1. In 1930, Ohio banned a cartoon called “The Shindig” because Clarabelle Cow was shown reading Three Weeks by Elinor Glyn, the premier romance novelist of the time. Check it out (1:05) and let us know if you’re scandalized:

2. With movies on 10-foot screen being a relatively new thing in Romania in 1935, the government decided to ban Mickey Mouse, concerned that children would be terrified of a monstrous rodent.

3. In 1929, a German censor banned a Mickey Mouse short called “The Barnyard Battle.” The reason? An army of cats wearing pickelhauben, the pointed helmets worn by German military in the 19th and 20th centuries: "The wearing of German military helmets by an army of cats which oppose a militia of mice is offensive to national dignity. Permission to exhibit this production in Germany is refused.”

4. The German dislike for Mickey Mouse continued into the mid-'30s, with one German newspaper wondering why such a small and dirty animal would be idolized by children across the world: "Mickey Mouse is the most miserable ideal ever revealed ... Healthy emotions tell every independent young man and every honorable youth that the dirty and filth-covered vermin, the greatest bacteria carrier in the animal kingdom, cannot be the ideal type of animal.” Mickey was originally banned from Nazi Germany, but eventually the mouse's popularity won out.

5. In 2014, Iran's Organization for Supporting Manufacturers and Consumers announced a ban on school supplies and stationery products featuring “demoralizing images,” including that of Disney characters such as Mickey Mouse, Winnie the Pooh, Sleeping Beauty, and characters from Toy Story.

6. In 1954, East Germany banned Mickey Mouse comics, claiming that Mickey was an “anti-Red rebel.”

7. In 1937, a Mickey Mouse adventure was so similar to real events in Yugoslavia that the comic strip was banned. State police say the comic strip depicted a “Puritan-like revolt” that was a danger to the “Boy King,” Peter II of Yugoslavia, who was just 14 at the time. A journalist who wrote about the ban was consequently escorted out of the country.

8. Though Mussolini banned many cartoons and American influences from Italy in 1938, Mickey Mouse flew under the radar. It’s been said that Mussolini’s children were such Mickey Mouse fans that they were able to convince him to keep the rodent around.

9. Mickey and his friends were banned from the 1988 Seoul Olympics in a roundabout way. As they do with many major sporting events, including the Super Bowl, Disney had contacted American favorites to win in each event to ask them to say the famous “I’m going to Disneyland!” line if they won. When American swimmer Matt Biondi won the 100-meter freestyle, he dutifully complied with the request. After a complaint from the East Germans, the tape was pulled and given to the International Olympic Committee.

10. In 1993, Mickey was banned from a place he shouldn't have been in the first place: Seattle liquor stores.

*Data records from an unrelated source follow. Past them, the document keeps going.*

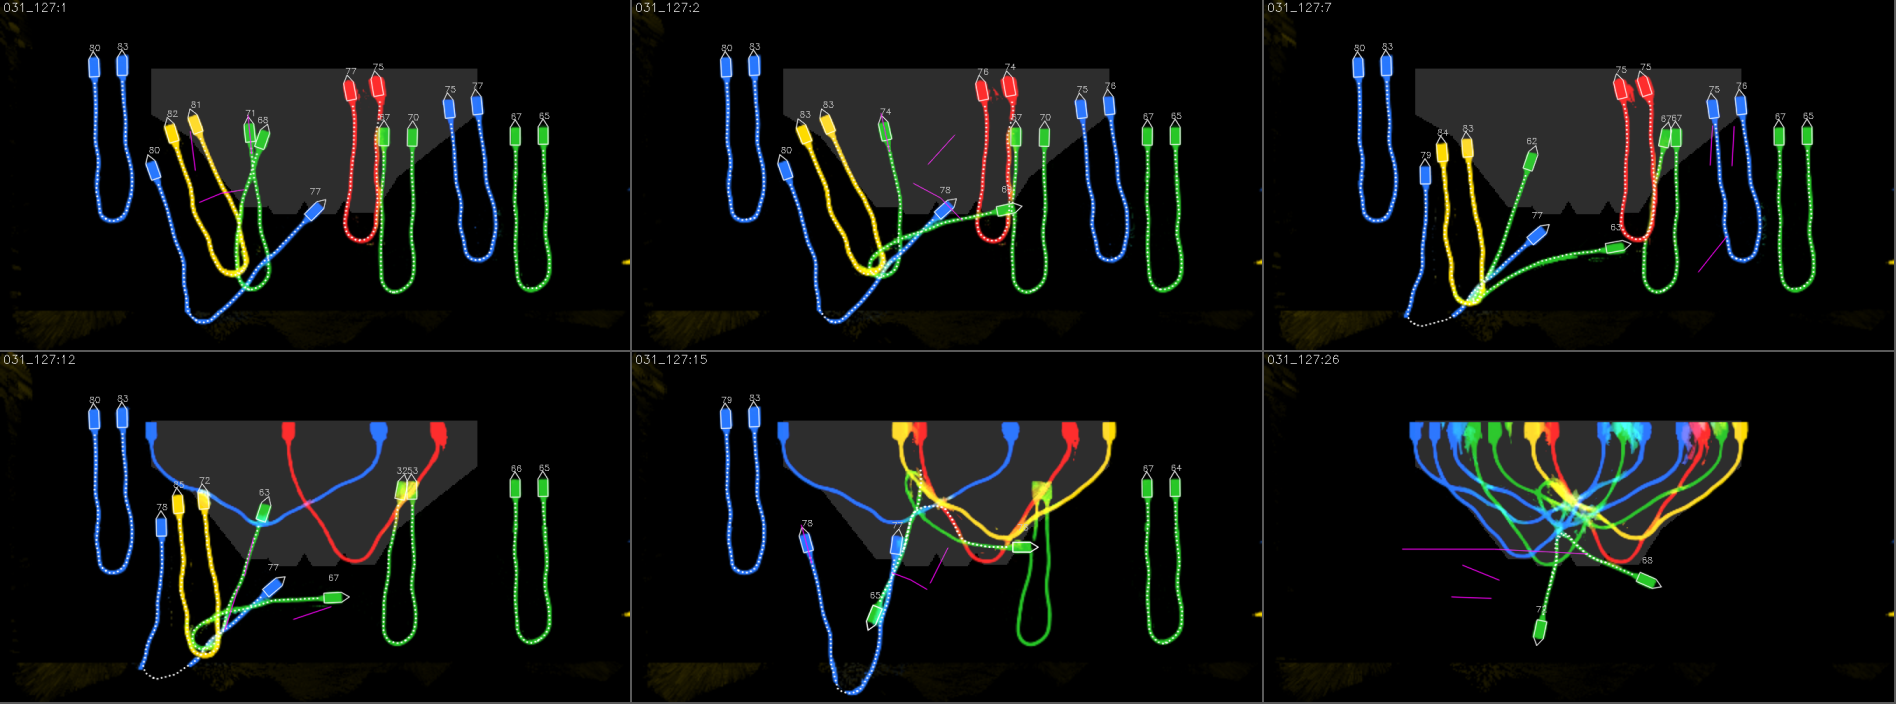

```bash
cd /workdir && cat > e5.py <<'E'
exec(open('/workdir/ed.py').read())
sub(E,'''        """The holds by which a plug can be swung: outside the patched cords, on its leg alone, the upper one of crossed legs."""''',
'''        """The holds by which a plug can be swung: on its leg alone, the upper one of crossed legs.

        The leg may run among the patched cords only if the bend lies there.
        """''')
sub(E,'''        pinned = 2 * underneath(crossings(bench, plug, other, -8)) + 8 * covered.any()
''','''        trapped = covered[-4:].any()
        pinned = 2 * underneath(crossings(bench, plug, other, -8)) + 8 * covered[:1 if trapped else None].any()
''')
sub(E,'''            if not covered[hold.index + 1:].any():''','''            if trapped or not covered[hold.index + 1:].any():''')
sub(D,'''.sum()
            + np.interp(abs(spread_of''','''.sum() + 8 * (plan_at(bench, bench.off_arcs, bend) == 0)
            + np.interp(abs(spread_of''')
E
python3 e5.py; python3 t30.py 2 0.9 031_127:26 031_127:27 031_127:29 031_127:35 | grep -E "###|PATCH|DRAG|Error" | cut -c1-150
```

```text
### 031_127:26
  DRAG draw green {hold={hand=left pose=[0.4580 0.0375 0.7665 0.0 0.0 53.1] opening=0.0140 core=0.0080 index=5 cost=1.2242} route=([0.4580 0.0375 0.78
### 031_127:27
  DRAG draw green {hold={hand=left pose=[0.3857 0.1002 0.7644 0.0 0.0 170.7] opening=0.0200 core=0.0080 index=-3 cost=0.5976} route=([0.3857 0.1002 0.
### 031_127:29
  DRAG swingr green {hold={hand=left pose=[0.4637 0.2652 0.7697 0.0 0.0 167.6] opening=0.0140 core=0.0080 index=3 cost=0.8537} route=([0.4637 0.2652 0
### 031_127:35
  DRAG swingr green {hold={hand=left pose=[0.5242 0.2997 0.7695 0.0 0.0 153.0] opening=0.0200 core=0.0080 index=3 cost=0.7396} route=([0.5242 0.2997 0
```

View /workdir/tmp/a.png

As a wonderful opening sentence from the Associated Press explained, "Mickey Mouse, the Easter Bunny and teddy bears have no business selling booze, the Washington State Liquor Control Board has decided." A handful of stores had painted Mickey and other characters as part of a promotion. A Disney VP said Mickey was "a nondrinker."

11. Let's end with another strike against The Shindig (see #1) and Clarabelle’s bulging udder. Less than a year after the Shindig ban, the Motion Picture Producers and Directors of America announced that they had received a massive number of complaints about the engorged cow udders in various Mickey Mouse cartoons.

From then on, according to a 1931 article in Time magazine, “Cows in Mickey Mouse ... pictures in the future will have small or invisible udders quite unlike the gargantuan organ whose antics of late have shocked some and convulsed others. In a recent picture the udder, besides flying violently to left and right or stretching far out behind when the cow was in motion, heaved with its panting with the cow stood still.”